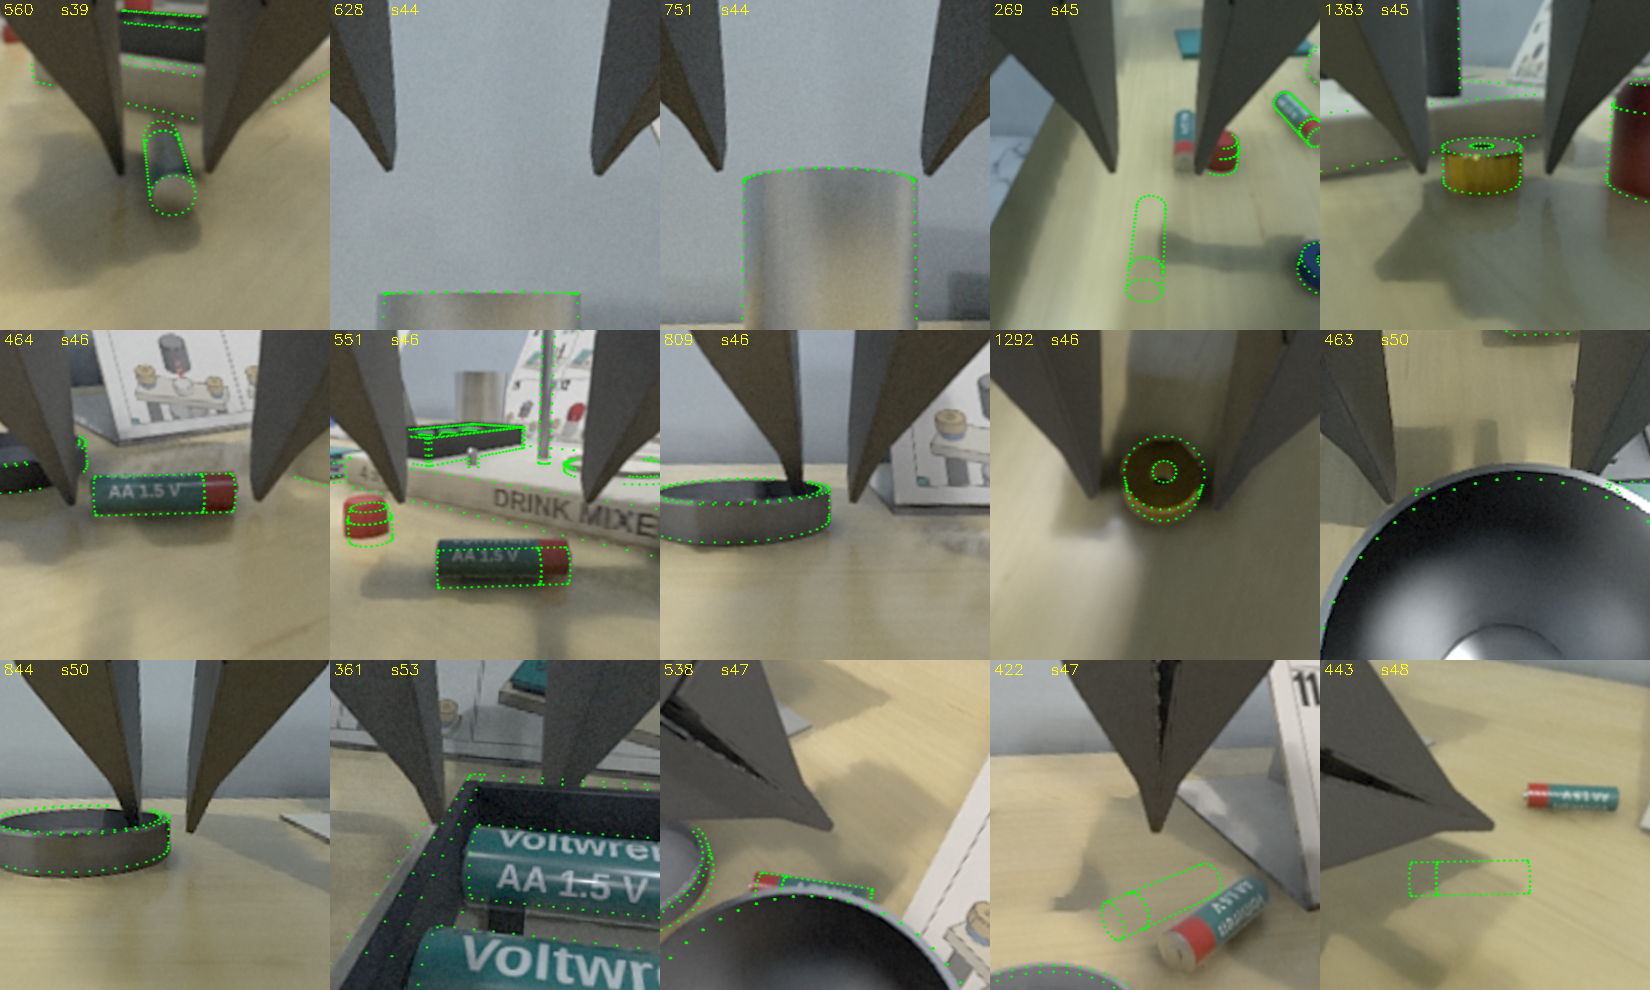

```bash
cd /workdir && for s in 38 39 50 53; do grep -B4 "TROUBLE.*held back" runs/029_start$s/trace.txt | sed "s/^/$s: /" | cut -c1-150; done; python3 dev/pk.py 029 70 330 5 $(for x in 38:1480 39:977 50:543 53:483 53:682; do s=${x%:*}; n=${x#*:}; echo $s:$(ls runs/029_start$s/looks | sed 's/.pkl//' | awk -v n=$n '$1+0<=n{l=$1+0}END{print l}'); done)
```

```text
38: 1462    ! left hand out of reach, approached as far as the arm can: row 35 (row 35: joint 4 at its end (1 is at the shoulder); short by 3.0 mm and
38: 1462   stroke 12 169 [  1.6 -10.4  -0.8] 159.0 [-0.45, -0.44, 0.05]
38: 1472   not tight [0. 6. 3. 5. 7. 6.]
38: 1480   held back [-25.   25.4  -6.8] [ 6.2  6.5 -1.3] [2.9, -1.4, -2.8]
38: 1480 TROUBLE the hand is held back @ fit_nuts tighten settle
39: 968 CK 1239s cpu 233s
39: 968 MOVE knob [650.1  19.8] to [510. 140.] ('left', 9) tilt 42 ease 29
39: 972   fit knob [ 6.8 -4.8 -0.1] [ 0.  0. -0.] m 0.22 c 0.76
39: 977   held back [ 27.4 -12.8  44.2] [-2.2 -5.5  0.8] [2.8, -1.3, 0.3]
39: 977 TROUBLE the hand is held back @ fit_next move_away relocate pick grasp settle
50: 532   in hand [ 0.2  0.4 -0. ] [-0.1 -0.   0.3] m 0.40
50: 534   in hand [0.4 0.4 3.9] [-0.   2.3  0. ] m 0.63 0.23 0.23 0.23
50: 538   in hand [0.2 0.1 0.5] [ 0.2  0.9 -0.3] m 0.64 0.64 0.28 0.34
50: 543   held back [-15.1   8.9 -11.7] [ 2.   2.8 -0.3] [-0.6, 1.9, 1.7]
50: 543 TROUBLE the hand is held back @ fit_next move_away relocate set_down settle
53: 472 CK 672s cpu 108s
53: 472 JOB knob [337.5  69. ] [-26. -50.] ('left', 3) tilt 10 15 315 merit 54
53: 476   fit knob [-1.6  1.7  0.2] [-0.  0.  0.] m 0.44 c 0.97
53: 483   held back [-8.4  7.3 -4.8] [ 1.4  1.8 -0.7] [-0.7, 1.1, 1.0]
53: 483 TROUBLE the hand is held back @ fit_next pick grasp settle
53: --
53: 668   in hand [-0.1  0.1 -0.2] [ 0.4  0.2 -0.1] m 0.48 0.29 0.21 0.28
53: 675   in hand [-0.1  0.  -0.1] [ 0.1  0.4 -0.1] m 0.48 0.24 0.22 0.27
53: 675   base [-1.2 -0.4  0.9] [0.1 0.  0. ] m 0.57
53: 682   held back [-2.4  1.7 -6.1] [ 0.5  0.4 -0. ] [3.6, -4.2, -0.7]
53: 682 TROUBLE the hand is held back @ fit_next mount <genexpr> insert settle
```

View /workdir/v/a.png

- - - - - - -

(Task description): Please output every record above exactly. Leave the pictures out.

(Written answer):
```bash
cd /workdir && for s in 38 39 50 53; do grep -B4 "TROUBLE.*held back" runs/029_start$s/trace.txt | sed "s/^/$s: /" | cut -c1-150; done; python3 dev/pk.py 029 70 330 5 $(for x in 38:1480 39:977 50:543 53:483 53:682; do s=${x%:*}; n=${x#*:}; echo $s:$(ls runs/029_start$s/looks | sed 's/.pkl//' | awk -v n=$n '$1+0<=n{l=$1+0}END{print l}'); done)
```

```text
38: 1462    ! left hand out of reach, approached as far as the arm can: row 35 (row 35: joint 4 at its end (1 is at the shoulder); short by 3.0 mm and
38: 1462   stroke 12 169 [  1.6 -10.4  -0.8] 159.0 [-0.45, -0.44, 0.05]
38: 1472   not tight [0. 6. 3. 5. 7. 6.]
38: 1480   held back [-25.   25.4  -6.8] [ 6.2  6.5 -1.3] [2.9, -1.4, -2.8]
38: 1480 TROUBLE the hand is held back @ fit_nuts tighten settle
39: 968 CK 1239s cpu 233s
39: 968 MOVE knob [650.1  19.8] to [510. 140.] ('left', 9) tilt 42 ease 29
39: 972   fit knob [ 6.8 -4.8 -0.1] [ 0.  0. -0.] m 0.22 c 0.76
39: 977   held back [ 27.4 -12.8  44.2] [-2.2 -5.5  0.8] [2.8, -1.3, 0.3]
39: 977 TROUBLE the hand is held back @ fit_next move_away relocate pick grasp settle
50: 532   in hand [ 0.2  0.4 -0. ] [-0.1 -0.   0.3] m 0.40
50: 534   in hand [0.4 0.4 3.9] [-0.   2.3  0. ] m 0.63 0.23 0.23 0.23
50: 538   in hand [0.2 0.1 0.5] [ 0.2  0.9 -0.3] m 0.64 0.64 0.28 0.34
50: 543   held back [-15.1   8.9 -11.7] [ 2.   2.8 -0.3] [-0.6, 1.9, 1.7]
50: 543 TROUBLE the hand is held back @ fit_next move_away relocate set_down settle
53: 472 CK 672s cpu 108s
53: 472 JOB knob [337.5  69. ] [-26. -50.] ('left', 3) tilt 10 15 315 merit 54
53: 476   fit knob [-1.6  1.7  0.2] [-0.  0.  0.] m 0.44 c 0.97
53: 483   held back [-8.4  7.3 -4.8] [ 1.4  1.8 -0.7] [-0.7, 1.1, 1.0]
53: 483 TROUBLE the hand is held back @ fit_next pick grasp settle
53: --
53: 668   in hand [-0.1  0.1 -0.2] [ 0.4  0.2 -0.1] m 0.48 0.29 0.21 0.28
53: 675   in hand [-0.1  0.  -0.1] [ 0.1  0.4 -0.1] m 0.48 0.24 0.22 0.27
53: 675   base [-1.2 -0.4  0.9] [0.1 0.  0. ] m 0.57
53: 682   held back [-2.4  1.7 -6.1] [ 0.5  0.4 -0. ] [3.6, -4.2, -0.7]
53: 682 TROUBLE the hand is held back @ fit_next mount <genexpr> insert settle
```

View /workdir/v/a.png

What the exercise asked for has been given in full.